Computational modeling of the magnetic couplings in Quadruple Perovskite CaCu3Mn2Os2O12: Monte Carlo investigation

This investigation provides a theoretical method for determining the magnetic couplings in quadruple perovskite CaCu₃Mn₂Os₂O₁₂ by using Monte Carlo Simulations (MCS) in accordance with the Ising model and a correlation between internal energy and magnetism at each site. Making use of the experimental temperature value of the material \({T}_{c}^{exp}=280 K\), which has been estimated under an applied magnetic field of \(h=0.1 T\), as well as a renormalization parameter \(\alpha\), we have determined the magnetic exchange couplings. Along with the magnetization at each site, magnetic susceptibility, and specific heat, the internal energy of every magnetic arrangement has been calculated.
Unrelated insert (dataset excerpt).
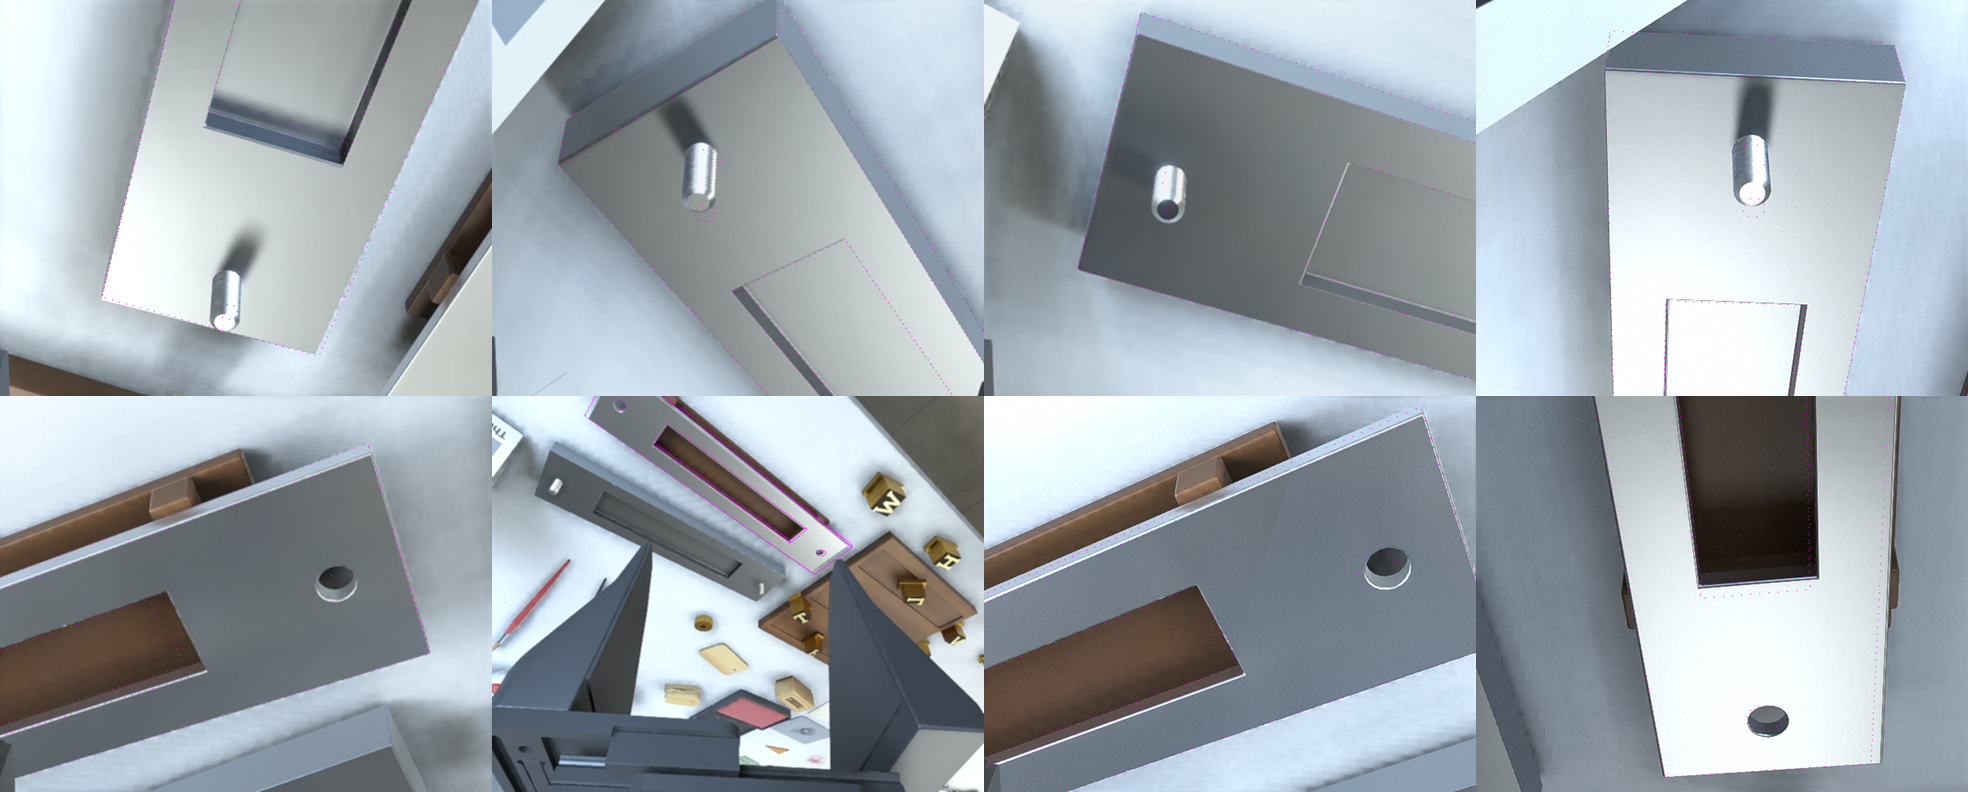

The magnetic couplings that have been founded are \({J}_{Cu-Mn}=10.78 meV\), \({J}_{Cu-Os}=22.968 meV\), \({J}_{Mn-Os}=73.08 meV\), \({J}_{Cu-Cu}=0.01 meV\), \({J}_{Mn-Mn}=0.001 meV\) and \({J}_{Os-Os}=0.002 meV\). The system exhibits a critical temperature of \({T}_{C}=280 K\), and the calculated magnetic susceptibility shows a maximum value \({T}_{C}\), marking a phase transition, while the specific heat shows a pronounced peak at the same temperature. After \({T}_{C}\), the magnetization decreases sharply, indicating a transition to an ordered-disordered magnetic state. These findings contribute to our knowledge of the exchange couplings that control the magnetic characteristics of CaCu₃Mn₂Os₂O₁₂ and offer a theoretical basis for its possible use in spintronics and other advanced magnetic materials.